Home-Office Schule, Corona Tag I

Ausnahmesituation, Woche 1

Ein Versuch, der scheiterte

Heute ist der erste Tag der mehr oder weniger freiwilligen auferlegten Ausgangssperre.

 

Heute sind alle zu Hause.

 

Wirklich alle.

 

Mit allen vier Katzen.

 

Heute noch mit allen Nerven – so habe ich es mir zumindest vorgenommen. Ich wünsche mir es zumindest, doch wie mit allen Wünschen, sollte man auch mit diesem Wunsch vorsichtig sein.

 

Der erste Tag des notgedrungenen Hausunterrichts. Die Schulen sind geschlossen. Wir wurden gut eingedeckt mit Lernmaterial. Zu gut. Deutsch, Mathematik, Englisch –  ich nehme mir vor, strukturiert an die Sache ranzugehen. Im Elternbrief wird mir versichert, dass es nur vertiefender Stoff ist, nur Wiederholungen, nichts Neues gelehrt werden soll.  Es beschwichtigt mich nur minimalst. Ich glaube prinzipiell nichts und vertraue nicht mal Niemand persönlich.

 

Während ich seit gestern versuche, meine Tochter auf die gestellten Schulaufgaben vorzubereiten und sie mehr oder weniger subtil darauf aufmerksam mache, dass dies keine Schulferien seien – wir keinen Urlaub genießen würden, zweifle ich immens daran, ob ich meiner neuen Herausforderung gewachsen bin.

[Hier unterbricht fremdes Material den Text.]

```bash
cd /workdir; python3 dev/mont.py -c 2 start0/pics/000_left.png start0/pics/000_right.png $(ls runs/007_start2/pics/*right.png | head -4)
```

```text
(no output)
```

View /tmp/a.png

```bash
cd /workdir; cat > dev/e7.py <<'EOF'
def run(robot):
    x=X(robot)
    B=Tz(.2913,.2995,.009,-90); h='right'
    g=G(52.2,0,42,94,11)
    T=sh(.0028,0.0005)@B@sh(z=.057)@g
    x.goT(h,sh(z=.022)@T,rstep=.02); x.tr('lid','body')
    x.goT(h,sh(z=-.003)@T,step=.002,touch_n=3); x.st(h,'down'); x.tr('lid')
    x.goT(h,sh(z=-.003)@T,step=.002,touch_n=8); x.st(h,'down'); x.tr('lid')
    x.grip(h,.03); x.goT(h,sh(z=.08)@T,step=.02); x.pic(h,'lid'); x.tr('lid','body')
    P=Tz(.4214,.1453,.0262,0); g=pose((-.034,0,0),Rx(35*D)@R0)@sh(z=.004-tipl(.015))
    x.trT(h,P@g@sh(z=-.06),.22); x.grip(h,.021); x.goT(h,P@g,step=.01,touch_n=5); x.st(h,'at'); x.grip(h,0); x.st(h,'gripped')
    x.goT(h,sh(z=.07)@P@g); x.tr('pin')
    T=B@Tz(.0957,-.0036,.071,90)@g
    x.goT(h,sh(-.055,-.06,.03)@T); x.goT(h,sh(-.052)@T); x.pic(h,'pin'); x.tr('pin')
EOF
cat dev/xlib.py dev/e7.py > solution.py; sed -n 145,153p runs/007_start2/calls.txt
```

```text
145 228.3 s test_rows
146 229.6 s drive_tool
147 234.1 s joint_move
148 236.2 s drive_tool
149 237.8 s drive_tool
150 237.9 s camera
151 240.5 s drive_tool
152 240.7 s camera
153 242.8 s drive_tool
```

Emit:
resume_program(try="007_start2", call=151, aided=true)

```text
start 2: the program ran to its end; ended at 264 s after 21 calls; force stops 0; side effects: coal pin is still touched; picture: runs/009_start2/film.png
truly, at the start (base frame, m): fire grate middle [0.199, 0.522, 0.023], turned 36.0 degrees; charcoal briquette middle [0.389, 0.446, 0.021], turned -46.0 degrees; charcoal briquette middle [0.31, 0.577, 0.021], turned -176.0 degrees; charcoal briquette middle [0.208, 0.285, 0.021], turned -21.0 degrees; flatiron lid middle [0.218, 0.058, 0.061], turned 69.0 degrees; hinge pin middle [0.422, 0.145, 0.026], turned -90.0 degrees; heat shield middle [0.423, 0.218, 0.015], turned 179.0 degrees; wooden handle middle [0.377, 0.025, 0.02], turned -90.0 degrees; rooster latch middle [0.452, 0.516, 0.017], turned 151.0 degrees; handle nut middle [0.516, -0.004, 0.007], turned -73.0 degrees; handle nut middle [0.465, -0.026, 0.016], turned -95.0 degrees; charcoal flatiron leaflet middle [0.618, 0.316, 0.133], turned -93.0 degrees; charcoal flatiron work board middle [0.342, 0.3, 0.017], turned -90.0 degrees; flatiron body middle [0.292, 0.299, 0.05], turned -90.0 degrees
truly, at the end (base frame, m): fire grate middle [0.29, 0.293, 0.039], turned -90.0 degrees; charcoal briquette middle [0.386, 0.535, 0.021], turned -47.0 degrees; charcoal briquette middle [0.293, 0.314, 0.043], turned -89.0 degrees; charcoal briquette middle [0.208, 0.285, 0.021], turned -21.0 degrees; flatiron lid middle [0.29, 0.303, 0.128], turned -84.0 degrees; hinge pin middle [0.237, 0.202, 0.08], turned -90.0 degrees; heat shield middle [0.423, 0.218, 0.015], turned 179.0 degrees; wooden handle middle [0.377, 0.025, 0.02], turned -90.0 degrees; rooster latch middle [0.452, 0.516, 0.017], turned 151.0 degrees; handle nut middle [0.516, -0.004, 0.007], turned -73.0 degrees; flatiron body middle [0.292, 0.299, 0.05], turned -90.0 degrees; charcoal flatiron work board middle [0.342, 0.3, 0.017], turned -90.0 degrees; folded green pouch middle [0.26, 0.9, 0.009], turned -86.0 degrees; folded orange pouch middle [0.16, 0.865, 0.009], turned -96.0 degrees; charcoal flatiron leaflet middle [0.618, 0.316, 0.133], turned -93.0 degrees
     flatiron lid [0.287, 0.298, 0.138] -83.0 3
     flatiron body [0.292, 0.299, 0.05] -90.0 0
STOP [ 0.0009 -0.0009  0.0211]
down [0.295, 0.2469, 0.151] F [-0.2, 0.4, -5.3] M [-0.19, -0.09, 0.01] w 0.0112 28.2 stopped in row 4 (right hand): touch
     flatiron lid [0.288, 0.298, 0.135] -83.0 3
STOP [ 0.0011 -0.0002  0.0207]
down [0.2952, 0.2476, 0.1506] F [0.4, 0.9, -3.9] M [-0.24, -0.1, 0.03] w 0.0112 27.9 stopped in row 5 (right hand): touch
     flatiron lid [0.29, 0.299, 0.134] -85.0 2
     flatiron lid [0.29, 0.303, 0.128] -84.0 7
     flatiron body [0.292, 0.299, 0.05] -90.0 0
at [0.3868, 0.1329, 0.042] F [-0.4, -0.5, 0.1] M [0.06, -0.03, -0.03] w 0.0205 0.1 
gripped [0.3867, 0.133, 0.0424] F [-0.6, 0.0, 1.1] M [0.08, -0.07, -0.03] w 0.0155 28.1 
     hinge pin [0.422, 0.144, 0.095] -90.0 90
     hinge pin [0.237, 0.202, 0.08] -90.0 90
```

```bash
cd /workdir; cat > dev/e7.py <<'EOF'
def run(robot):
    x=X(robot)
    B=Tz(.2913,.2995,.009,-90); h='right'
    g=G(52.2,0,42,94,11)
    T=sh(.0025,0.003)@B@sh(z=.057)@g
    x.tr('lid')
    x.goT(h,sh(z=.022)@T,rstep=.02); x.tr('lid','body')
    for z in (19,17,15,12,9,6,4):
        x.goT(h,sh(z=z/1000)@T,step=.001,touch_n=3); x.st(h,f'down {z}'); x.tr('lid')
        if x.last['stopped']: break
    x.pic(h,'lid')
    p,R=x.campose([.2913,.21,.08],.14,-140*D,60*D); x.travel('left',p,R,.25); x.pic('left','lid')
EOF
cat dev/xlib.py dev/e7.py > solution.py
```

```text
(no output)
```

Ich fühlte mich noch nie dazu befähigt, mit neuen Herausforderungen zu wachsen. Im Gegenteil, ich verwachse mit ihnen zu etwas Neuem. Zu einem neuen chaotischen Kuddelmuddel.  Nur mein Mut bleibt mir, wie auch heute. Es ist jedoch nicht der frohe Mut, nein, es ist der Mut der Verzweiflung. Der Mut meines Dilemmas. Ich versuche es zunächst vernünftig. Ich erkläre meiner Tochter, wie toll es denn wäre, jetzt von zu Hause aus zu lernen. Wie super chillig es wäre. Wie entspannt sie die Aufgaben erledigen könne. Ich sie dabei unterstütze würde nach Kräften. Wir zwei gemeinsam.

 

Fakt ist, dass mir jegliche Kraft schon bei meiner Überzeugungsarbeit verloren ging.

 

Fakt ist, dass unter meinem Nervenkostüm ein jämmerliches Bündel an undefinierten Nervenfasern hing.  Motivationslos und doch so angespannt. Abwartend, auf der Lauer und doch resignierend. So war es nur eine Frage der Zeit, bis das von mir so sorgfältig platzierte Nervenkostüm    zwischen all den Emotionen in Stücke sprengte.

 

Fakt ist, dass all meine Bemühungen von meiner Tochter ignoriert wurden.

 

Fakt ist, dass morgen auch noch ein Tag ist.  

Tag 2.

Fakt ist, dass wir das Corona-Virus besiegen werden. Das Leben findet immer einen weg.

 

 

 

 


Um Missverständnissen vorzubeugen. Ich bin mir dem Ernst der Lage bewusst. Ich hadere, ich fürchte. Es sind neue Zeiten. Neue Vorkommnisse. Neue Wege werden gesucht und gefunden. Wir alle gestalten und strukturieren unser Leben um. Wir müssen. Das Thema Covid-19 ist kein Kinkerlitzchen. Halten wir zusammen, damit wir einander wieder an den Händen halten können.